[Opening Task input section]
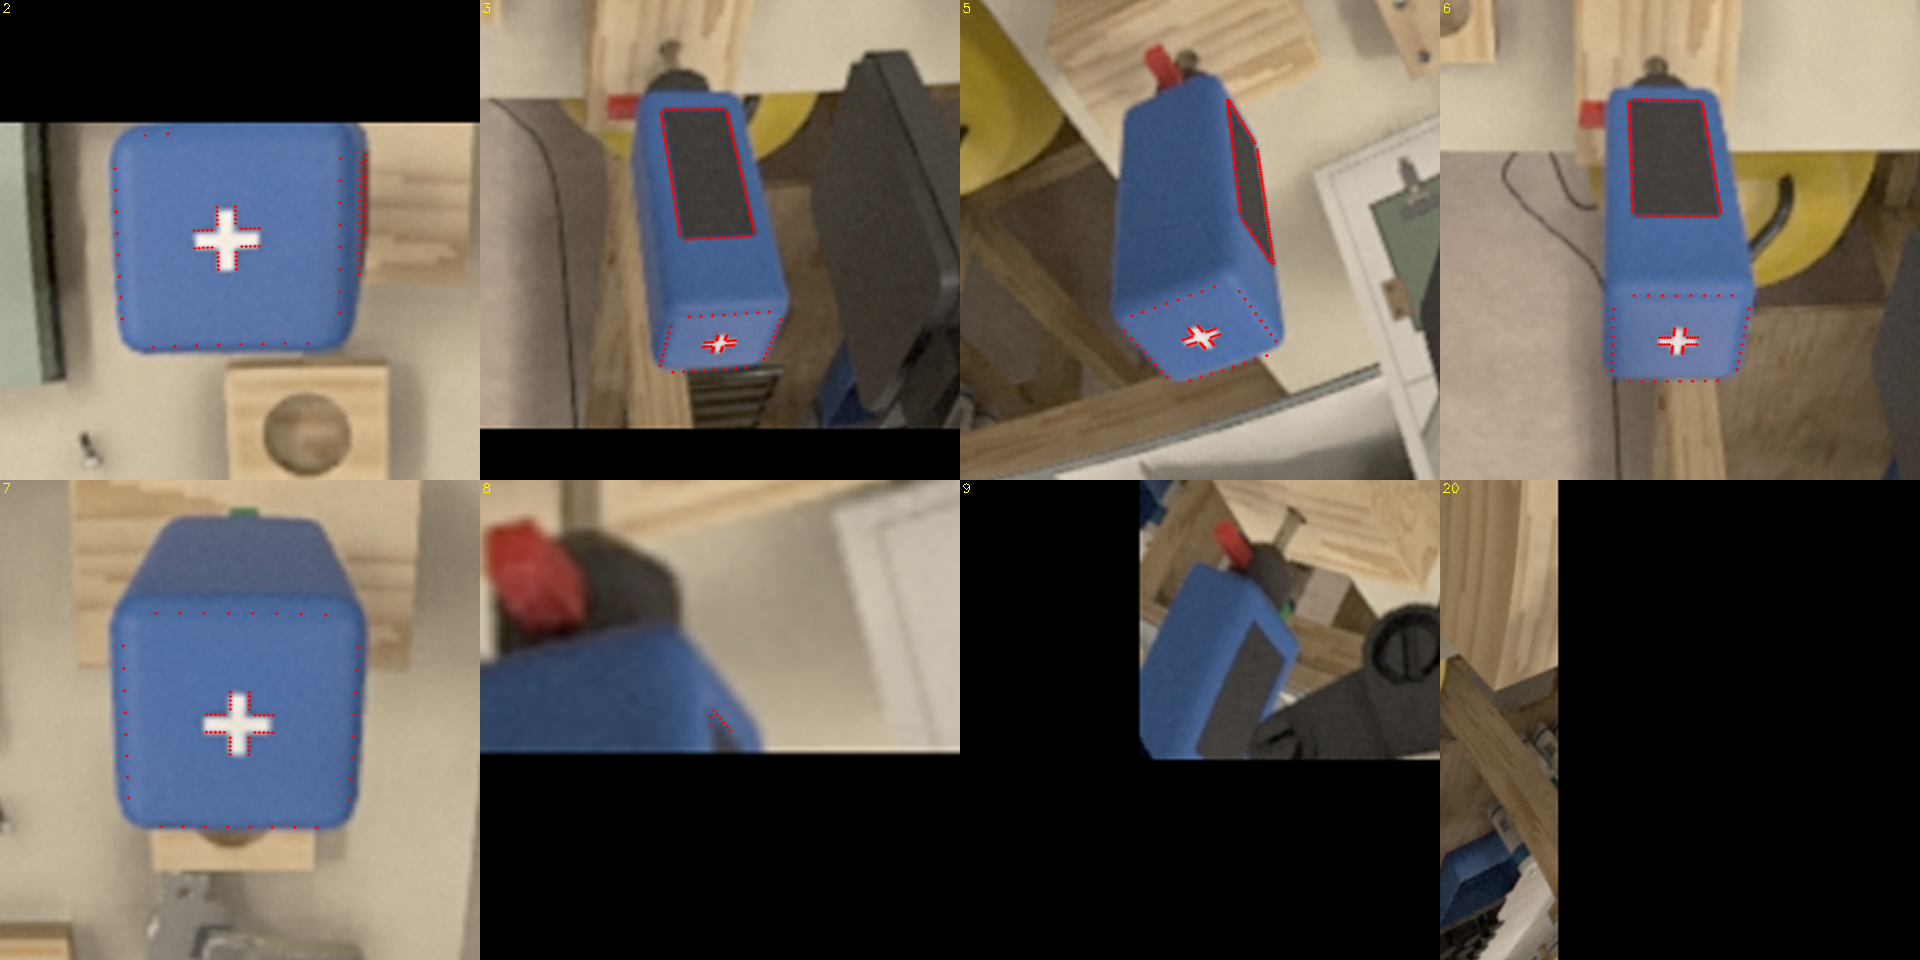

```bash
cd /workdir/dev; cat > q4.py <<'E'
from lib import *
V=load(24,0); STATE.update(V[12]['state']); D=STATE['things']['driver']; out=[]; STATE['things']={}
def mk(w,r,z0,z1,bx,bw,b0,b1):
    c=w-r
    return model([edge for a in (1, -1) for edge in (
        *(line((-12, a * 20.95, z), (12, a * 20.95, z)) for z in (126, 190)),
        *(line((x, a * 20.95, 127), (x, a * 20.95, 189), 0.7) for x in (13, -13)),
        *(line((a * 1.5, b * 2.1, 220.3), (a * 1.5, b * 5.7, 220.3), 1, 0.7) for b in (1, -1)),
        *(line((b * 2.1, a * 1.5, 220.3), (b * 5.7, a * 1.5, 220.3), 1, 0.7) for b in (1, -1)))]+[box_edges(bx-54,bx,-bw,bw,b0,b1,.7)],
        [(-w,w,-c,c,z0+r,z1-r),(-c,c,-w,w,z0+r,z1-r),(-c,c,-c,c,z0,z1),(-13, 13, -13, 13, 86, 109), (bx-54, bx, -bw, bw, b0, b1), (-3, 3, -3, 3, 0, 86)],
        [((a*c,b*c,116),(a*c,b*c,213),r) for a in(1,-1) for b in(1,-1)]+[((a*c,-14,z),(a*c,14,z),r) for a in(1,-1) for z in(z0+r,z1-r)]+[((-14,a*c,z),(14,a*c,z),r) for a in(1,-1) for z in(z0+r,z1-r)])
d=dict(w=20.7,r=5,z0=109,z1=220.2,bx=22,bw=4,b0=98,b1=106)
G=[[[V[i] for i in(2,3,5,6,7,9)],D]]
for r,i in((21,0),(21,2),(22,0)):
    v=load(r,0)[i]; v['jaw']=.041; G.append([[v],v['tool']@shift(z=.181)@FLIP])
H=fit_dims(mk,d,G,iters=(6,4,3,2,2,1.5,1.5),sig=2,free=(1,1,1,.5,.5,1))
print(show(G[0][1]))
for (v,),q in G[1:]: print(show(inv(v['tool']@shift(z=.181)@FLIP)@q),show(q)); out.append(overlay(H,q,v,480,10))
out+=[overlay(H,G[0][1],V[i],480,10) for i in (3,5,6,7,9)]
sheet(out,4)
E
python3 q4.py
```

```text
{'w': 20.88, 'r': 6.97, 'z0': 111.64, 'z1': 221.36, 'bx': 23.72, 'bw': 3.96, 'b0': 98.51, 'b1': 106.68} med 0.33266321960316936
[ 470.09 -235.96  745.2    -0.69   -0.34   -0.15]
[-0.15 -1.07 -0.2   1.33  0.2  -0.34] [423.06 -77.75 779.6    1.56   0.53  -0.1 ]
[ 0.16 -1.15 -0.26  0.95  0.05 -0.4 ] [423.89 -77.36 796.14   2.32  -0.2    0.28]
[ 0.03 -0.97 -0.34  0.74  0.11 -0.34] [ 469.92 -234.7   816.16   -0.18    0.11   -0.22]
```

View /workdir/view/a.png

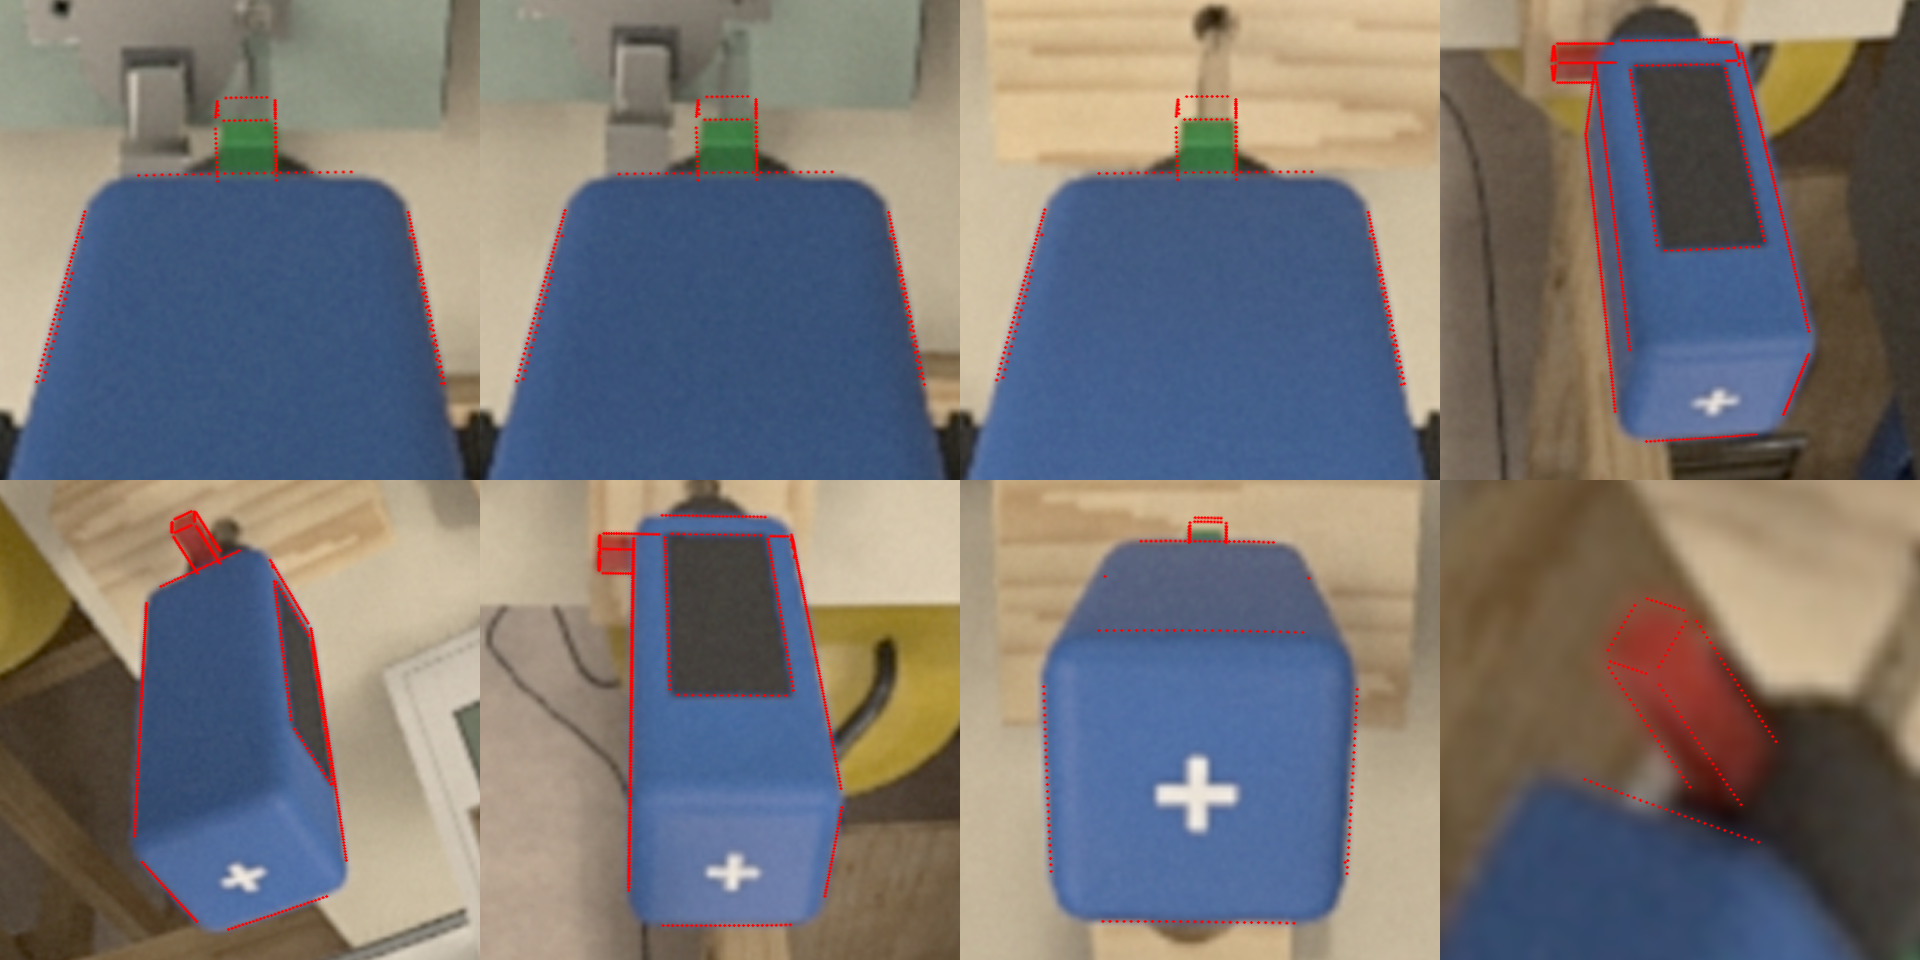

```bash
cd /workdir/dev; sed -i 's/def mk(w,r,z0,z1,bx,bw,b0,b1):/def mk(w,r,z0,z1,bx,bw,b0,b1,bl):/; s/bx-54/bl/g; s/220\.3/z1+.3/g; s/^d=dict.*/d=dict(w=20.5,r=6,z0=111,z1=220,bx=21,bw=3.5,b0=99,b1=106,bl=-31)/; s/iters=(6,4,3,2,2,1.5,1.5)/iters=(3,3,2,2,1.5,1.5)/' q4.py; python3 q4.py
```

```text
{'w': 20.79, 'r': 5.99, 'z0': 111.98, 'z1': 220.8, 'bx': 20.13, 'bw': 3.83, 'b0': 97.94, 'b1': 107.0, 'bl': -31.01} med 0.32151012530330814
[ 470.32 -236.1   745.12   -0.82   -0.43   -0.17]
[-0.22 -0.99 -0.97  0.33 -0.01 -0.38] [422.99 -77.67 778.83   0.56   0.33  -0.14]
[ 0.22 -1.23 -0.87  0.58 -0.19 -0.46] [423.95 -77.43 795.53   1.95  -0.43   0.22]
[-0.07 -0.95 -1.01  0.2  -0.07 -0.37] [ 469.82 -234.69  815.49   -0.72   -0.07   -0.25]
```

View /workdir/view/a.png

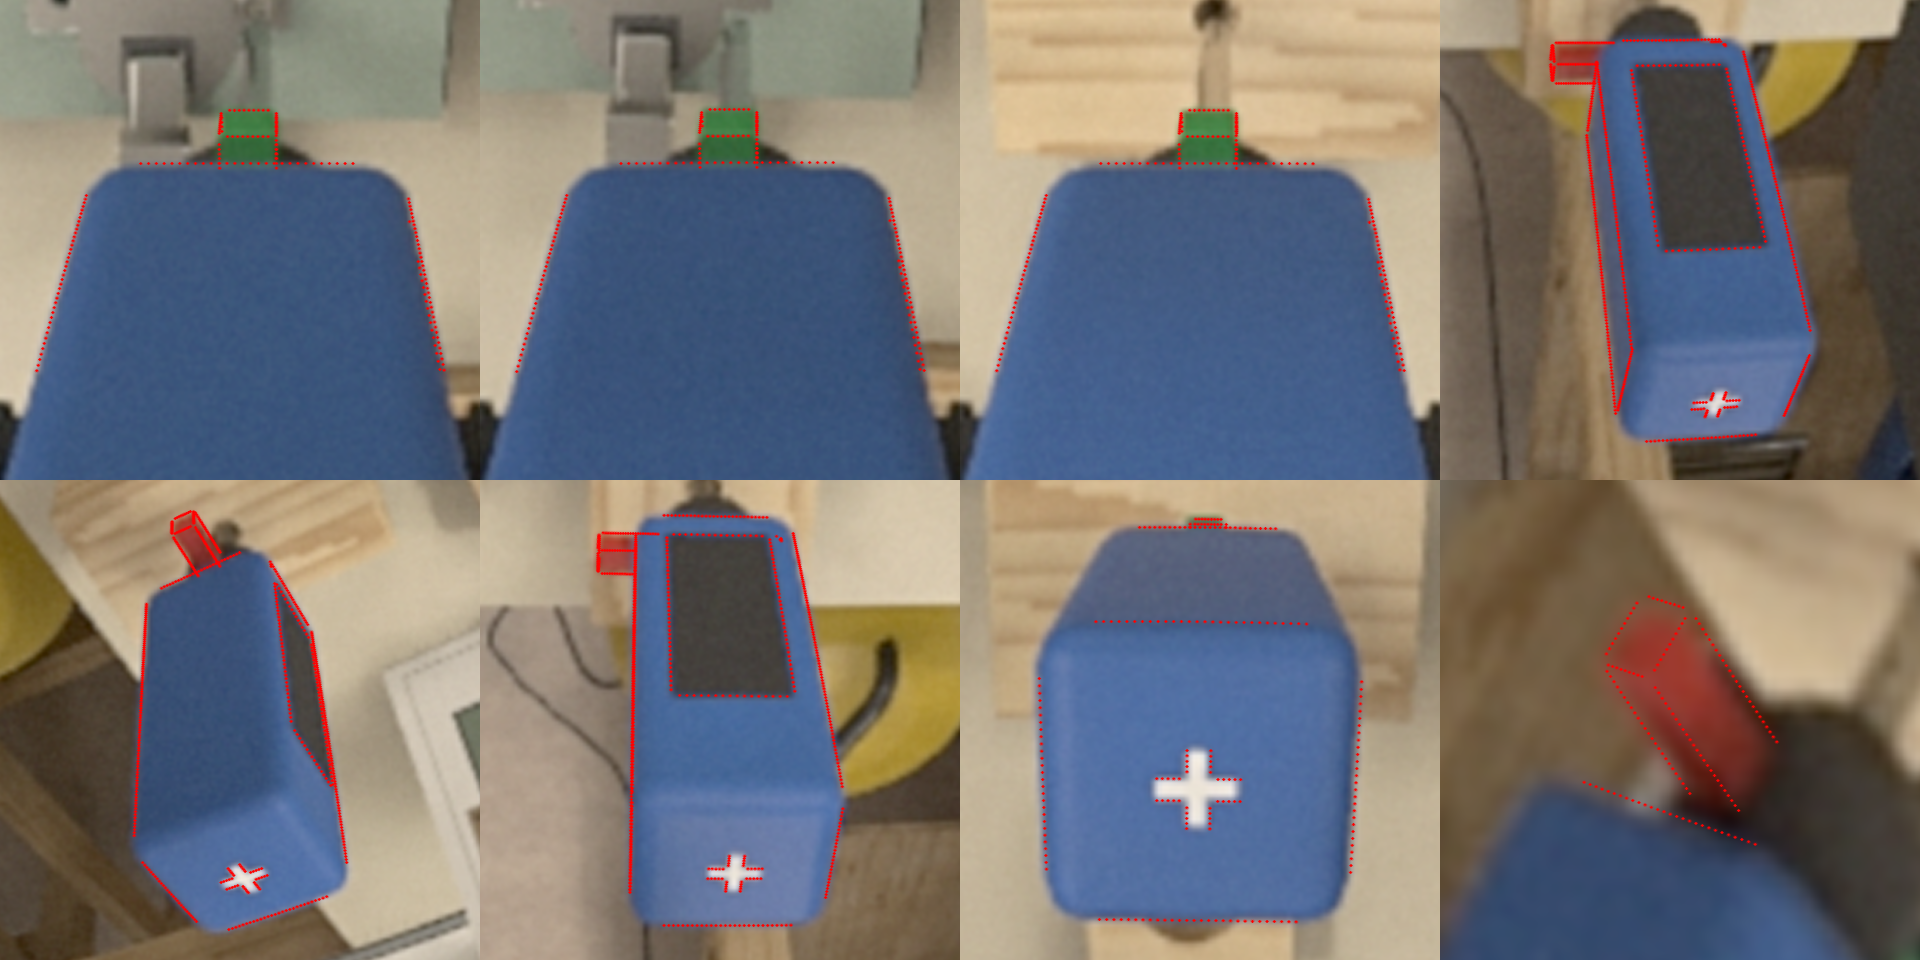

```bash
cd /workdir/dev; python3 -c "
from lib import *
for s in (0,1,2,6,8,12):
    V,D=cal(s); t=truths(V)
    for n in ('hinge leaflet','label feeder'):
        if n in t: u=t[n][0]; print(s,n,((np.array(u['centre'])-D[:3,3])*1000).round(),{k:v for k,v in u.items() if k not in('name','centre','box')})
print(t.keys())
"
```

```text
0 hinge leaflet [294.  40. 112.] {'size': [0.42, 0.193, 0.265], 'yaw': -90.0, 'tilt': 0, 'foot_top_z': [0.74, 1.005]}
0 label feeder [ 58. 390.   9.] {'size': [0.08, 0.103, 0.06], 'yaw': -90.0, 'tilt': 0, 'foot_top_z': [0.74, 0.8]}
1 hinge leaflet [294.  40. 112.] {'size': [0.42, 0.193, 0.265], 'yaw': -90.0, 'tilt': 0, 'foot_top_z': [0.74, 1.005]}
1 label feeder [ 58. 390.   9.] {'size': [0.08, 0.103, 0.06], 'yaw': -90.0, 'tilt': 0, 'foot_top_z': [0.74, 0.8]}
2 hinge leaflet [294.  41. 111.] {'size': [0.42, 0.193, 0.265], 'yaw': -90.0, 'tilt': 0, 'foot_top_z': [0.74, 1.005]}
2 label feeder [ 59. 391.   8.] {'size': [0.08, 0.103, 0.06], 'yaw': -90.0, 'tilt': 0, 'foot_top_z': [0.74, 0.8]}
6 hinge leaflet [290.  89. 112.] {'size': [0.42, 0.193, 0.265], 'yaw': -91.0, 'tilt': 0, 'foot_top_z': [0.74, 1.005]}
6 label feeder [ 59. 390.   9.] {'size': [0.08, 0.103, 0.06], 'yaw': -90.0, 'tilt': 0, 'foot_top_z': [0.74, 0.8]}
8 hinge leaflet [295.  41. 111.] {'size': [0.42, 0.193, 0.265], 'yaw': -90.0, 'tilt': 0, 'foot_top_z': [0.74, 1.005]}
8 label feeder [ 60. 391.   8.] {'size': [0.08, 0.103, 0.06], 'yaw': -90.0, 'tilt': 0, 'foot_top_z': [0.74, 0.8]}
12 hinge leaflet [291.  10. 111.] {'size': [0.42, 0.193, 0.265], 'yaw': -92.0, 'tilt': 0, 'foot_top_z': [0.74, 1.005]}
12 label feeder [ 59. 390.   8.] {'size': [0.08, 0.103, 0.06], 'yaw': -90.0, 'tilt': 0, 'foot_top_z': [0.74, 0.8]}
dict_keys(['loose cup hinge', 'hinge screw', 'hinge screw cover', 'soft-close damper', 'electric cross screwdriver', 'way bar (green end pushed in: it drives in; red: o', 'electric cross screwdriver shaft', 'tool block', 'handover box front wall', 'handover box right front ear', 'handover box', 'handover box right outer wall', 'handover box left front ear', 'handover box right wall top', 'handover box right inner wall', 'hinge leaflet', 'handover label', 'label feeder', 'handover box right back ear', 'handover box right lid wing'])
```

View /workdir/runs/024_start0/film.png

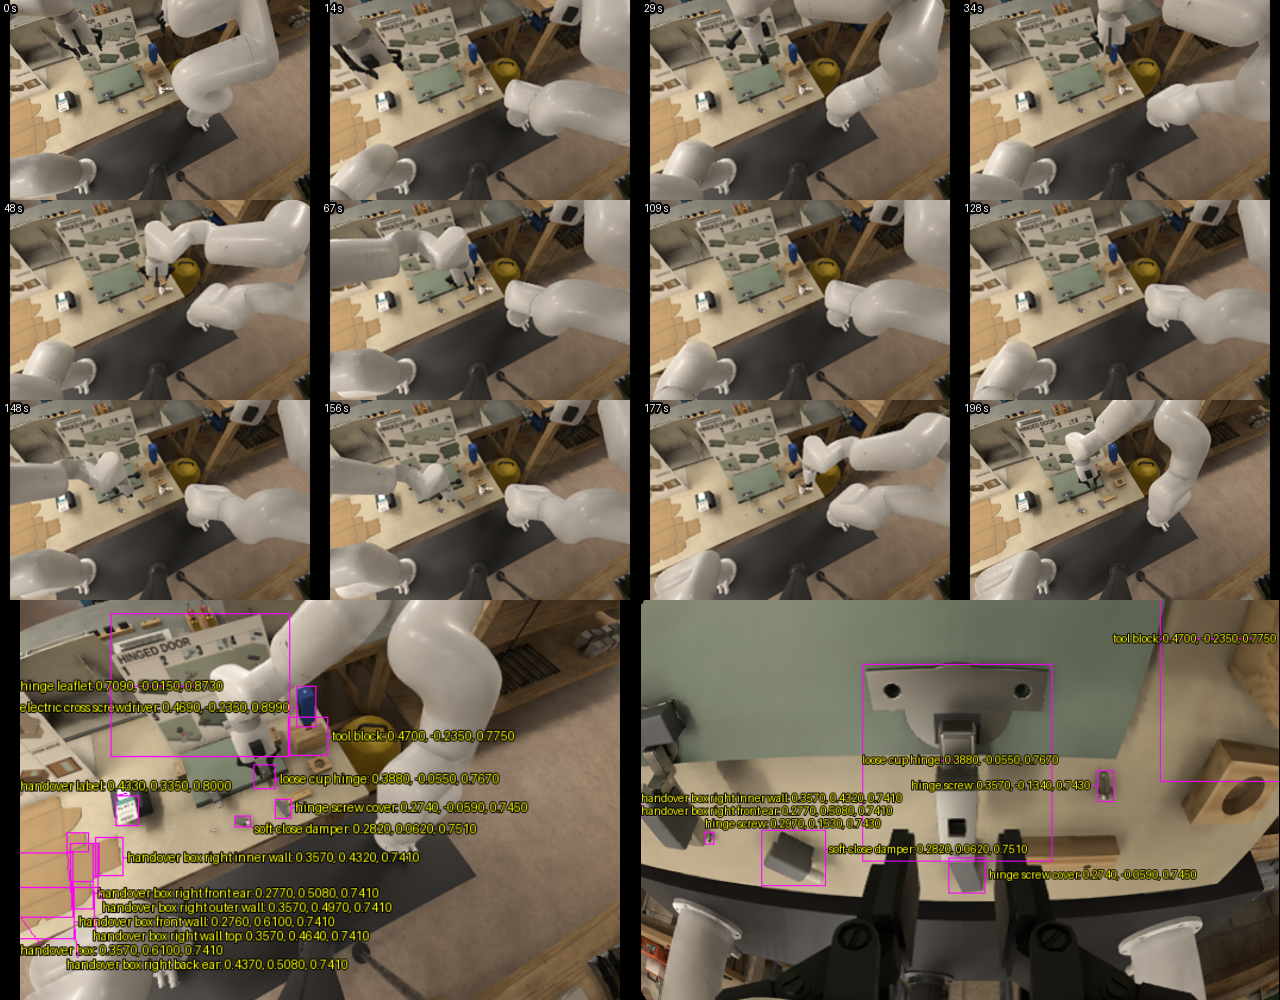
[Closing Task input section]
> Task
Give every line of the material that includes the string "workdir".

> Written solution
cd /workdir/dev; cat > q4.py <<'E'
View /workdir/view/a.png
cd /workdir/dev; sed -i 's/def mk(w,r,z0,z1,bx,bw,b0,b1):/def mk(w,r,z0,z1,bx,bw,b0,b1,bl):/; s/bx-54/bl/g; s/220\.3/z1+.3/g; s/^d=dict.*/d=dict(w=20.5,r=6,z0=111,z1=220,bx=21,bw=3.5,b0=99,b1=106,bl=-31)/; s/iters=(6,4,3,2,2,1.5,1.5)/iters=(3,3,2,2,1.5,1.5)/' q4.py; python3 q4.py
View /workdir/view/a.png
cd /workdir/dev; python3 -c "
View /workdir/runs/024_start0/film.png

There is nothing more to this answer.